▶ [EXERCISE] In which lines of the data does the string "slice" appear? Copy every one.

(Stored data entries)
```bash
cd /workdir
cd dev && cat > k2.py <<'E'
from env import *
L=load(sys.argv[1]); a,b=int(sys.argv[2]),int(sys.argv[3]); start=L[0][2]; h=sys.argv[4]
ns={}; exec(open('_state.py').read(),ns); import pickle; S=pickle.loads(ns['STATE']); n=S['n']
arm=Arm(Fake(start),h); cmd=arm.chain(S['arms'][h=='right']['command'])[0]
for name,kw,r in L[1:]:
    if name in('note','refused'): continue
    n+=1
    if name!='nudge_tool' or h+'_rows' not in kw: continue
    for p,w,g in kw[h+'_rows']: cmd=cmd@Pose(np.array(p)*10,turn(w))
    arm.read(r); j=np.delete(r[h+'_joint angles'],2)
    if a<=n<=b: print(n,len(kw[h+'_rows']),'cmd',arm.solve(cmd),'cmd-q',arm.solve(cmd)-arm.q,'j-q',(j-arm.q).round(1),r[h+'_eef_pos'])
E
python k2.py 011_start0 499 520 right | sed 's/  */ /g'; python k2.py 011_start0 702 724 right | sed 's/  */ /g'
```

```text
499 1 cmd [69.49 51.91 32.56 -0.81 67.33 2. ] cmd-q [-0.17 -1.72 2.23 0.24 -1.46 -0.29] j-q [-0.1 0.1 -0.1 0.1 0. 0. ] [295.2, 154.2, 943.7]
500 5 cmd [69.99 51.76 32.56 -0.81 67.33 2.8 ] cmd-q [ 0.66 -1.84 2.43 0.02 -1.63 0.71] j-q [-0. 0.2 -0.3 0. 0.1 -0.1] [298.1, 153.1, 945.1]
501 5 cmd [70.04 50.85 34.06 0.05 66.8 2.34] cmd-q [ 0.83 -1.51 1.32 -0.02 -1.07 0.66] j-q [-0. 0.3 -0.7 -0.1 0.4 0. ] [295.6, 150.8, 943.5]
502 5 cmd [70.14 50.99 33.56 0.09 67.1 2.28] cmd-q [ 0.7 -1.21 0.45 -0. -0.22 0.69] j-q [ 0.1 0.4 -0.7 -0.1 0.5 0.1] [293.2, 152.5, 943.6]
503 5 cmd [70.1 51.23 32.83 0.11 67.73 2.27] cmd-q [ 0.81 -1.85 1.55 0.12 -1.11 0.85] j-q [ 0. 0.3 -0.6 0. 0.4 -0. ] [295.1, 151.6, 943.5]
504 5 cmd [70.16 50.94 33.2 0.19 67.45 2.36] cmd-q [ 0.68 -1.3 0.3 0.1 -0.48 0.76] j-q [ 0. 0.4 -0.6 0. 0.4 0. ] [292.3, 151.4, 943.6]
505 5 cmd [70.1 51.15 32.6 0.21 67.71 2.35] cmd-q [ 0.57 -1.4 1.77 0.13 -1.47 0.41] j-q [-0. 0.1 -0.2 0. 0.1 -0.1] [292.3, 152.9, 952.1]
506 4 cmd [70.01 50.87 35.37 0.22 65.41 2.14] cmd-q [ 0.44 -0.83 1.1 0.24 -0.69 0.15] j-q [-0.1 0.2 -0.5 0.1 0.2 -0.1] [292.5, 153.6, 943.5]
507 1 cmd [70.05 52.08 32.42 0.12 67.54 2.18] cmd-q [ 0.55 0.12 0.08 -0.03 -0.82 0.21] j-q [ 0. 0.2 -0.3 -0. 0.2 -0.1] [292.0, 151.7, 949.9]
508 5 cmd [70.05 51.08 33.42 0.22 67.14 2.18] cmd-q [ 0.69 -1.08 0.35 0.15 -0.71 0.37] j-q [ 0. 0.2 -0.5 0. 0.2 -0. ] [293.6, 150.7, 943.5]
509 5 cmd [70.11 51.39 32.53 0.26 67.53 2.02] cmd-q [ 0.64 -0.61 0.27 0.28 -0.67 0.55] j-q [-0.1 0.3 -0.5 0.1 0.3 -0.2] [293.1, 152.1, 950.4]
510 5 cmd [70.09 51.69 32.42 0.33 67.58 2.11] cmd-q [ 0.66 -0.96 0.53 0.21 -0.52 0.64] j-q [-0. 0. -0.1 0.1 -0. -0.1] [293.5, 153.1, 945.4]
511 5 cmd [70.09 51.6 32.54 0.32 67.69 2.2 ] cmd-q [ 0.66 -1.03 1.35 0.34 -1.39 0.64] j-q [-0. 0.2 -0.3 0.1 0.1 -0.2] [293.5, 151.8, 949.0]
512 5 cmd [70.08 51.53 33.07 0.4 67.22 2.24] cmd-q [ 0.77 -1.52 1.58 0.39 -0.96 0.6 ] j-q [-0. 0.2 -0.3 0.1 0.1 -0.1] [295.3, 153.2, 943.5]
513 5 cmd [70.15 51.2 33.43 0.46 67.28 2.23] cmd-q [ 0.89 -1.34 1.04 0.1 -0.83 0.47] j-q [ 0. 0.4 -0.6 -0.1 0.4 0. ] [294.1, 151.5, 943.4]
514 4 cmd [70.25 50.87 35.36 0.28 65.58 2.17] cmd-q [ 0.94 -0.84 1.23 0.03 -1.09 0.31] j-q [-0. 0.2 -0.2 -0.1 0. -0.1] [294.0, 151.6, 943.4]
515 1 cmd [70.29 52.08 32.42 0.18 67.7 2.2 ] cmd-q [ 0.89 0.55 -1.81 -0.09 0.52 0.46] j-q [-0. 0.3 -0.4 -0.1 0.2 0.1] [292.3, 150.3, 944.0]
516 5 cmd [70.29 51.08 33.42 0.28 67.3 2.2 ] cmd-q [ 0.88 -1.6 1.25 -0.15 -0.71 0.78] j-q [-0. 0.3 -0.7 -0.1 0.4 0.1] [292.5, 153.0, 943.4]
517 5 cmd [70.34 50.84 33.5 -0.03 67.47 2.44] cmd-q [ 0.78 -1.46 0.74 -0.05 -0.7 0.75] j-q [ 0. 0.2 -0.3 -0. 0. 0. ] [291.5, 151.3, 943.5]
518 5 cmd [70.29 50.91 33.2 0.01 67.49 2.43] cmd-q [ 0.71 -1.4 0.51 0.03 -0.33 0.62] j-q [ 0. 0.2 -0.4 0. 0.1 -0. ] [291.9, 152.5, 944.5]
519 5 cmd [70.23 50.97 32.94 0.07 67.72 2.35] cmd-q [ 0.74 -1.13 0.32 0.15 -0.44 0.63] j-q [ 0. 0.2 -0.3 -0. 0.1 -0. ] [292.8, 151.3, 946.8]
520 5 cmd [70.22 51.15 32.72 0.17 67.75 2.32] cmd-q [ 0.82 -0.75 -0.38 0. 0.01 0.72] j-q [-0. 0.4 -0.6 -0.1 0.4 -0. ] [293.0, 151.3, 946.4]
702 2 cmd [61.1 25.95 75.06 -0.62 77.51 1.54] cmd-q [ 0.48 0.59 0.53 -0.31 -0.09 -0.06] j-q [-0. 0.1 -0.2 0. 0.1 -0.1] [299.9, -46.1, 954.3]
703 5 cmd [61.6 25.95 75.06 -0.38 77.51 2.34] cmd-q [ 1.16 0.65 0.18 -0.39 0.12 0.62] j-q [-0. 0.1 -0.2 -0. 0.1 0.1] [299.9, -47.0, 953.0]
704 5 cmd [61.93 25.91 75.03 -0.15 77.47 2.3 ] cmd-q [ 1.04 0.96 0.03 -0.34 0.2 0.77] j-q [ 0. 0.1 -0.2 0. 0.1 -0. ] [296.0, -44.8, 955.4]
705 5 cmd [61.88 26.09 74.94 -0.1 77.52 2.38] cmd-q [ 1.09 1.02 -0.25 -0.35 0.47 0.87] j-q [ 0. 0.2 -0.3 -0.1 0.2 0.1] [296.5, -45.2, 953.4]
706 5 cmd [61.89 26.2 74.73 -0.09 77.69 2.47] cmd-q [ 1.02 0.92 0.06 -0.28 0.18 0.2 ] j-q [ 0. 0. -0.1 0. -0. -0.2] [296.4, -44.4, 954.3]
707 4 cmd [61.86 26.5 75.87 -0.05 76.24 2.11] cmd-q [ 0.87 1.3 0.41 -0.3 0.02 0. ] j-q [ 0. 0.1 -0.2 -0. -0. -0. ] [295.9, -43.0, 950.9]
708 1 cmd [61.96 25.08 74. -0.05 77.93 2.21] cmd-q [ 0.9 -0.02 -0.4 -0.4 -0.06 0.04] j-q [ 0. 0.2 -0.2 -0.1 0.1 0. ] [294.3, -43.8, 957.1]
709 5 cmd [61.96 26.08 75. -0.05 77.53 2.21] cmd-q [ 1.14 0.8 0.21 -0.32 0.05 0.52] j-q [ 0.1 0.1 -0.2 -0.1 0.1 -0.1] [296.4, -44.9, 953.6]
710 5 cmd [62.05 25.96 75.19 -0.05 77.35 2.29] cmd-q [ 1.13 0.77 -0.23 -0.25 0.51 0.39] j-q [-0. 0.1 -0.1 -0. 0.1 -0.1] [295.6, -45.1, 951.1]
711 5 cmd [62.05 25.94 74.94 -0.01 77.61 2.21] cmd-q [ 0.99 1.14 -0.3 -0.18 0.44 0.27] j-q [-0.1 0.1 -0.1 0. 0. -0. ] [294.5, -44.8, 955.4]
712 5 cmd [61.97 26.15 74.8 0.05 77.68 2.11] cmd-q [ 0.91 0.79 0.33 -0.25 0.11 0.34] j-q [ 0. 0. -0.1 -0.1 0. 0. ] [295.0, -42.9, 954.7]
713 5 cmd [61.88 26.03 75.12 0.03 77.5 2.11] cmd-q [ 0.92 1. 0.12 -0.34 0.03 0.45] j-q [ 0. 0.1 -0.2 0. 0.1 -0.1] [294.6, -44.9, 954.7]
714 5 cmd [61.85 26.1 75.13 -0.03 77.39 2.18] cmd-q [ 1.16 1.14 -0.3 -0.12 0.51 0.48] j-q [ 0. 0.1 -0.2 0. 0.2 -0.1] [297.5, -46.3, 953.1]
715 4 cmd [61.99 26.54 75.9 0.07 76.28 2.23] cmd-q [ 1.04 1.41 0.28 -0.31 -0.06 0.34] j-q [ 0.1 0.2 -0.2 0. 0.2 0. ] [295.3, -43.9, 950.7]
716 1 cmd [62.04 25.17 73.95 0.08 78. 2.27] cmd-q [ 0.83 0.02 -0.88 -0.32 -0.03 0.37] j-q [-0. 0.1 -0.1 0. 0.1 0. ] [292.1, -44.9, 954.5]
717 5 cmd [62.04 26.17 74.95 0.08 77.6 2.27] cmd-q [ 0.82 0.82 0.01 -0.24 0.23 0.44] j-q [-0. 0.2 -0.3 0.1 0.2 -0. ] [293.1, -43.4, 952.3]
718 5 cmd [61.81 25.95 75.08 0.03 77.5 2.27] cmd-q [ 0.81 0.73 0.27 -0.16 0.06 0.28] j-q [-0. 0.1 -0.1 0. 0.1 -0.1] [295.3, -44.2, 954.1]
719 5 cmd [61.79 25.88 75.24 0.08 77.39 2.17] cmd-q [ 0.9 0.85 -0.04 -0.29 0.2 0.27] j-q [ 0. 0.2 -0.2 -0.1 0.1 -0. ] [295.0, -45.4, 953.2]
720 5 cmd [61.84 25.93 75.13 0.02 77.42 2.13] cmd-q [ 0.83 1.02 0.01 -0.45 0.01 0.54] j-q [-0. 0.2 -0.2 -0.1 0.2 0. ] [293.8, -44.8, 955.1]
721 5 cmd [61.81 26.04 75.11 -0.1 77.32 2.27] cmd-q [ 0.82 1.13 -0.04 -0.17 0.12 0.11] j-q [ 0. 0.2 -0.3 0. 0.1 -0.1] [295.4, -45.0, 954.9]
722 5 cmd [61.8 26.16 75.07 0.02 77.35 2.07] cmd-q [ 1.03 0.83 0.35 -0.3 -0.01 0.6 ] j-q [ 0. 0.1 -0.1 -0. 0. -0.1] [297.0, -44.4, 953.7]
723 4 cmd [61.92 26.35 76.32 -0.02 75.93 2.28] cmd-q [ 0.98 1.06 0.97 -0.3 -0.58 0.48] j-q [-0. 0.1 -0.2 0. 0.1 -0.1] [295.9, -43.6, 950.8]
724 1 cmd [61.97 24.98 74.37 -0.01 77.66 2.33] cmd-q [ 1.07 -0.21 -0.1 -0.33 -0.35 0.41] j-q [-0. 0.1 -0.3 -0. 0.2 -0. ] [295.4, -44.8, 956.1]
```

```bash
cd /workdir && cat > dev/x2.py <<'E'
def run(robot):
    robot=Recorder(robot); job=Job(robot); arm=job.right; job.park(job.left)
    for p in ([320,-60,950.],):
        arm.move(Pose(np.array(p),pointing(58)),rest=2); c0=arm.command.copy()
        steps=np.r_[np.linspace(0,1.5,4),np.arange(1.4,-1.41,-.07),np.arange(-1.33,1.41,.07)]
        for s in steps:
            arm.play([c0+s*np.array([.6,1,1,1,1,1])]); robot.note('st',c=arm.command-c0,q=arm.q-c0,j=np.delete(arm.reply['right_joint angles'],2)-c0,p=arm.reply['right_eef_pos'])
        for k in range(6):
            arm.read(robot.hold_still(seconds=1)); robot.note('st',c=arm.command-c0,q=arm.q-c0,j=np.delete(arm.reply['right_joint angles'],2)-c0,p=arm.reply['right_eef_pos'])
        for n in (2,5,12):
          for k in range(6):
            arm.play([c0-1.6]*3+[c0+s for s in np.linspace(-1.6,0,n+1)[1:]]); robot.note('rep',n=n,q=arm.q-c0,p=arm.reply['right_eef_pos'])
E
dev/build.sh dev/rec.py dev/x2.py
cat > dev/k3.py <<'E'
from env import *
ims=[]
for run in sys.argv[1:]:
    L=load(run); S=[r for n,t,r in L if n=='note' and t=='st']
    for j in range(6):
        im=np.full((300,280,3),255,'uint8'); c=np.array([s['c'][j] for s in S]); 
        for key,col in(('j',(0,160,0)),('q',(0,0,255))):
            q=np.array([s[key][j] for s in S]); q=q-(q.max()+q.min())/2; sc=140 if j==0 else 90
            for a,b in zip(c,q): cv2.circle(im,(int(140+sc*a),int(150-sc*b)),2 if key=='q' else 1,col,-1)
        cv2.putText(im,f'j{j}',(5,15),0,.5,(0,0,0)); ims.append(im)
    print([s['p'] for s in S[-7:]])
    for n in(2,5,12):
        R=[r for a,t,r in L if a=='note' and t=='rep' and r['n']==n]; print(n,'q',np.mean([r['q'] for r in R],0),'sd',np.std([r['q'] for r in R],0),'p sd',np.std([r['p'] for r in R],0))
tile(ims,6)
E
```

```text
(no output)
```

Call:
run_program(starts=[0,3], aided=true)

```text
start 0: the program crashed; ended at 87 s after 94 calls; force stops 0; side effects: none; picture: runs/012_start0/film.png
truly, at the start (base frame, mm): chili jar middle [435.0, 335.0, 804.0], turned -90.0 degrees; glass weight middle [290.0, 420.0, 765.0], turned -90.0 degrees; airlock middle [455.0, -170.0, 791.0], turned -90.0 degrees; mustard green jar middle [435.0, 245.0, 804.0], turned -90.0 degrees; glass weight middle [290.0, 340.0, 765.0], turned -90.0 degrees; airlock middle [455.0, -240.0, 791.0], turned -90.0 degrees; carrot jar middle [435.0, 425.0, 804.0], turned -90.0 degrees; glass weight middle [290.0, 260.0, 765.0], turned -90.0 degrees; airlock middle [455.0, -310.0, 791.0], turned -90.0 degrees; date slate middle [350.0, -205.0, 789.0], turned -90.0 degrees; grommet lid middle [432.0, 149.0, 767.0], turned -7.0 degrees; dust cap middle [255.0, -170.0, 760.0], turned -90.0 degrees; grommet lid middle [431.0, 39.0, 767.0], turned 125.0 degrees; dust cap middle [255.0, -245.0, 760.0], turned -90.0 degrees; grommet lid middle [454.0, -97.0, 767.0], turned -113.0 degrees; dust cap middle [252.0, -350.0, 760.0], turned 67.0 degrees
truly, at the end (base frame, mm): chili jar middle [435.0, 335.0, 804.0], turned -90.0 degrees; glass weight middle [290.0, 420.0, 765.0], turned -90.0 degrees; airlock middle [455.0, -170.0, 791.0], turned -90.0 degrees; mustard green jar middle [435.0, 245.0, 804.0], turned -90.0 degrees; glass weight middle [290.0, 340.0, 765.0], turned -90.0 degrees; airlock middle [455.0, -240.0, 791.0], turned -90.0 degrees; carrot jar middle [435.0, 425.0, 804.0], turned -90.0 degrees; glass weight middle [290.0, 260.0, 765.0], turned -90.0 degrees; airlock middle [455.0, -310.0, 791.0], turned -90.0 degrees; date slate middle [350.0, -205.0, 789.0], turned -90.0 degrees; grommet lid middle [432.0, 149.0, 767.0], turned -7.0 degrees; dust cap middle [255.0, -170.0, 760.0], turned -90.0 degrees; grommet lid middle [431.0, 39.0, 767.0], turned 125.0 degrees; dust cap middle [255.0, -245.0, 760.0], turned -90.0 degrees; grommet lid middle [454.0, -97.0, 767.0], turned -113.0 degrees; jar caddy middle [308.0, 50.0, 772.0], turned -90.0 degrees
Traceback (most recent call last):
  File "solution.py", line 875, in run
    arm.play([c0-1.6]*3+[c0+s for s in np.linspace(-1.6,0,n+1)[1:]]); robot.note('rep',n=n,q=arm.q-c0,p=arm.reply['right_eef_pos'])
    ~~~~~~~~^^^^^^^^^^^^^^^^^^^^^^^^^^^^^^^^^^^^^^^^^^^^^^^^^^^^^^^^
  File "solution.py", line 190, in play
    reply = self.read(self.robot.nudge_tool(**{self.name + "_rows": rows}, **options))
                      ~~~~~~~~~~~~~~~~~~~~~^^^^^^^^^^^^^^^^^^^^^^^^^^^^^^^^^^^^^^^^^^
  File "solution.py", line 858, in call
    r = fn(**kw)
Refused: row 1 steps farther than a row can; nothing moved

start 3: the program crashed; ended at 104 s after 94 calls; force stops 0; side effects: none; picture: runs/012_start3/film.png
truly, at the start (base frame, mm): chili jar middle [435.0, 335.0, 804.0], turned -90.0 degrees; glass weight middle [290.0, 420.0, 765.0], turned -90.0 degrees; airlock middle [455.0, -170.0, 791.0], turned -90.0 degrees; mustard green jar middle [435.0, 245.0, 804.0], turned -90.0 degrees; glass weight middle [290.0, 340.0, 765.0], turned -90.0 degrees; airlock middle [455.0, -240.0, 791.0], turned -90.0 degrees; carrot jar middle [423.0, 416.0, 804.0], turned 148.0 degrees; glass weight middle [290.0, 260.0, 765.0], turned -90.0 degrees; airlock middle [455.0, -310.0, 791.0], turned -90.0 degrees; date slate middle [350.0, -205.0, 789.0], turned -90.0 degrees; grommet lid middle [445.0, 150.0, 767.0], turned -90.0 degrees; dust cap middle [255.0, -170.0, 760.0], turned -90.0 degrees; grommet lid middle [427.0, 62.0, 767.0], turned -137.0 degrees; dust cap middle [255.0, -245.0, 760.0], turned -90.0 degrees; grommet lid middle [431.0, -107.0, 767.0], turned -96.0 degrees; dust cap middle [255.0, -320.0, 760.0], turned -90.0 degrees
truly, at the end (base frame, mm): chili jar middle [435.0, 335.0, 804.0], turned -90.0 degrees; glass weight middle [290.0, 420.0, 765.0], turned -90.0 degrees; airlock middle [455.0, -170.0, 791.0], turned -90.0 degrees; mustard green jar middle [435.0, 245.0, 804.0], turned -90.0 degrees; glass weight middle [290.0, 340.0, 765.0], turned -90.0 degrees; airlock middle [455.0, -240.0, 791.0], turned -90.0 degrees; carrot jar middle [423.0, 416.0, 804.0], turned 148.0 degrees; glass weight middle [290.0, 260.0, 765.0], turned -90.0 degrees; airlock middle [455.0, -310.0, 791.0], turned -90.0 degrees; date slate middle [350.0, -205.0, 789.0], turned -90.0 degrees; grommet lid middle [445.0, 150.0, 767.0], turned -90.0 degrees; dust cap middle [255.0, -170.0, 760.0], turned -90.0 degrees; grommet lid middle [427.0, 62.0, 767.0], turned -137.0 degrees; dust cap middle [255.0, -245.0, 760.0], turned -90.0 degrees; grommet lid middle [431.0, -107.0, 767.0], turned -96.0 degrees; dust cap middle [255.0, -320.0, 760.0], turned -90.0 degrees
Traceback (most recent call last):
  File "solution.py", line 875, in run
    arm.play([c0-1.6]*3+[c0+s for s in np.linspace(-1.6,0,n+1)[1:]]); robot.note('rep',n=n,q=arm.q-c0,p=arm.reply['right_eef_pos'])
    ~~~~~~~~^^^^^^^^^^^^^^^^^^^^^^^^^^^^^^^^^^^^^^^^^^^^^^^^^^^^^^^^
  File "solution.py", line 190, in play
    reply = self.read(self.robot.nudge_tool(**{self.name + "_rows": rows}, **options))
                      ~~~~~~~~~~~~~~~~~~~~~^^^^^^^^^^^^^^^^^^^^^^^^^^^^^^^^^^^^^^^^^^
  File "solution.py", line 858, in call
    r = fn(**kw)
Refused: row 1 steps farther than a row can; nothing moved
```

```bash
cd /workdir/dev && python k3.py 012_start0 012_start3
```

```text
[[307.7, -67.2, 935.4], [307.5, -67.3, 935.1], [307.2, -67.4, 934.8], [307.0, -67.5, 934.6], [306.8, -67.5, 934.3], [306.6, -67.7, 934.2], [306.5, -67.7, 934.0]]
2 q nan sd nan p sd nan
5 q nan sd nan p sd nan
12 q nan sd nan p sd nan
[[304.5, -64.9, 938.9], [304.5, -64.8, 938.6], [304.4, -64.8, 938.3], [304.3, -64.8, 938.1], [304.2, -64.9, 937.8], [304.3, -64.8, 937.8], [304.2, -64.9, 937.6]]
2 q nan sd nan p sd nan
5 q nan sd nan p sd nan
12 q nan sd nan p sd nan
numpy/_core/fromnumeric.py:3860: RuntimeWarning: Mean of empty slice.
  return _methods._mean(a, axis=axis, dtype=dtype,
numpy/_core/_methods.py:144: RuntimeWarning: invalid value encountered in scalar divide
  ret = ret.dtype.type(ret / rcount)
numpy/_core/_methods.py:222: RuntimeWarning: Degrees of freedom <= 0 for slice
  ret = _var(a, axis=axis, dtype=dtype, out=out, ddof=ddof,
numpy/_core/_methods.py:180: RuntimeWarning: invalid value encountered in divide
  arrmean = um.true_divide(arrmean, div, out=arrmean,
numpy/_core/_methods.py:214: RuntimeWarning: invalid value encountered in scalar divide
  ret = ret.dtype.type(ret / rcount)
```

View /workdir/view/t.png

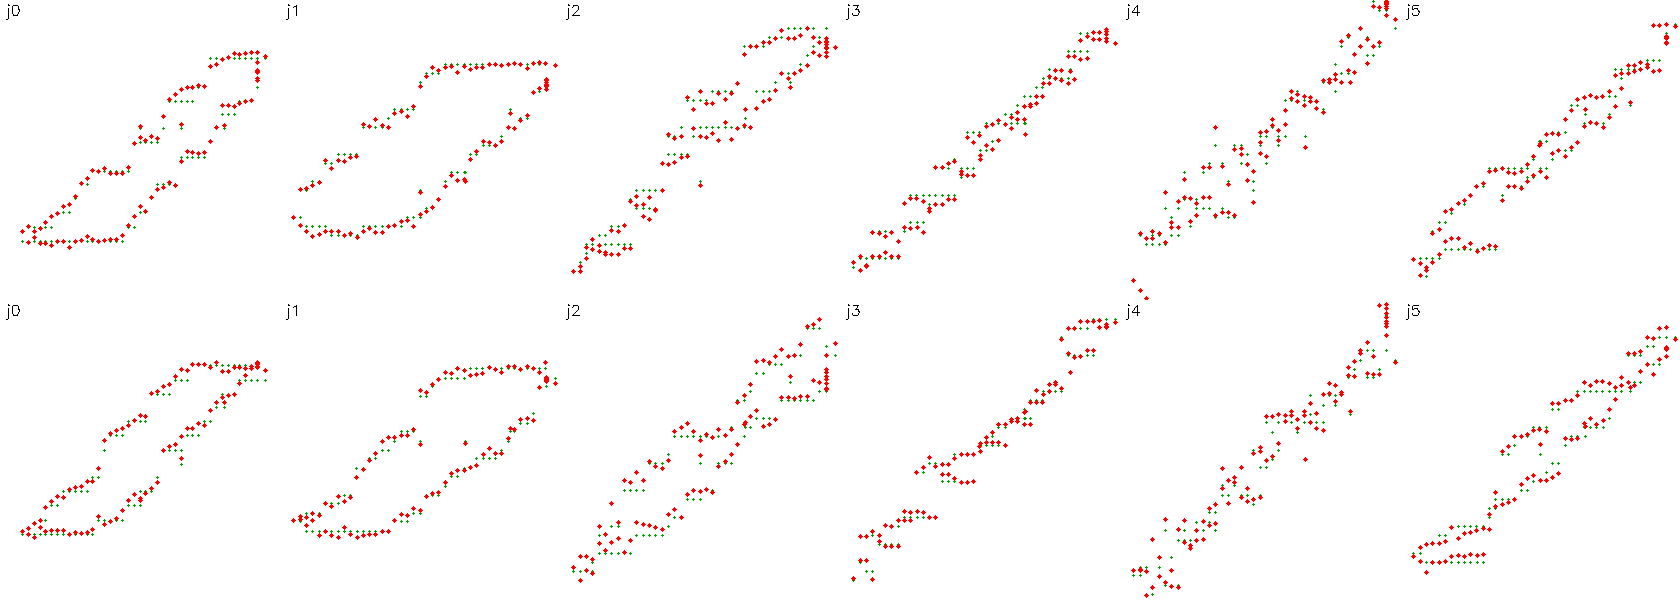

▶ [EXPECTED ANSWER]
numpy/_core/fromnumeric.py:3860: RuntimeWarning: Mean of empty slice.
numpy/_core/_methods.py:222: RuntimeWarning: Degrees of freedom <= 0 for slice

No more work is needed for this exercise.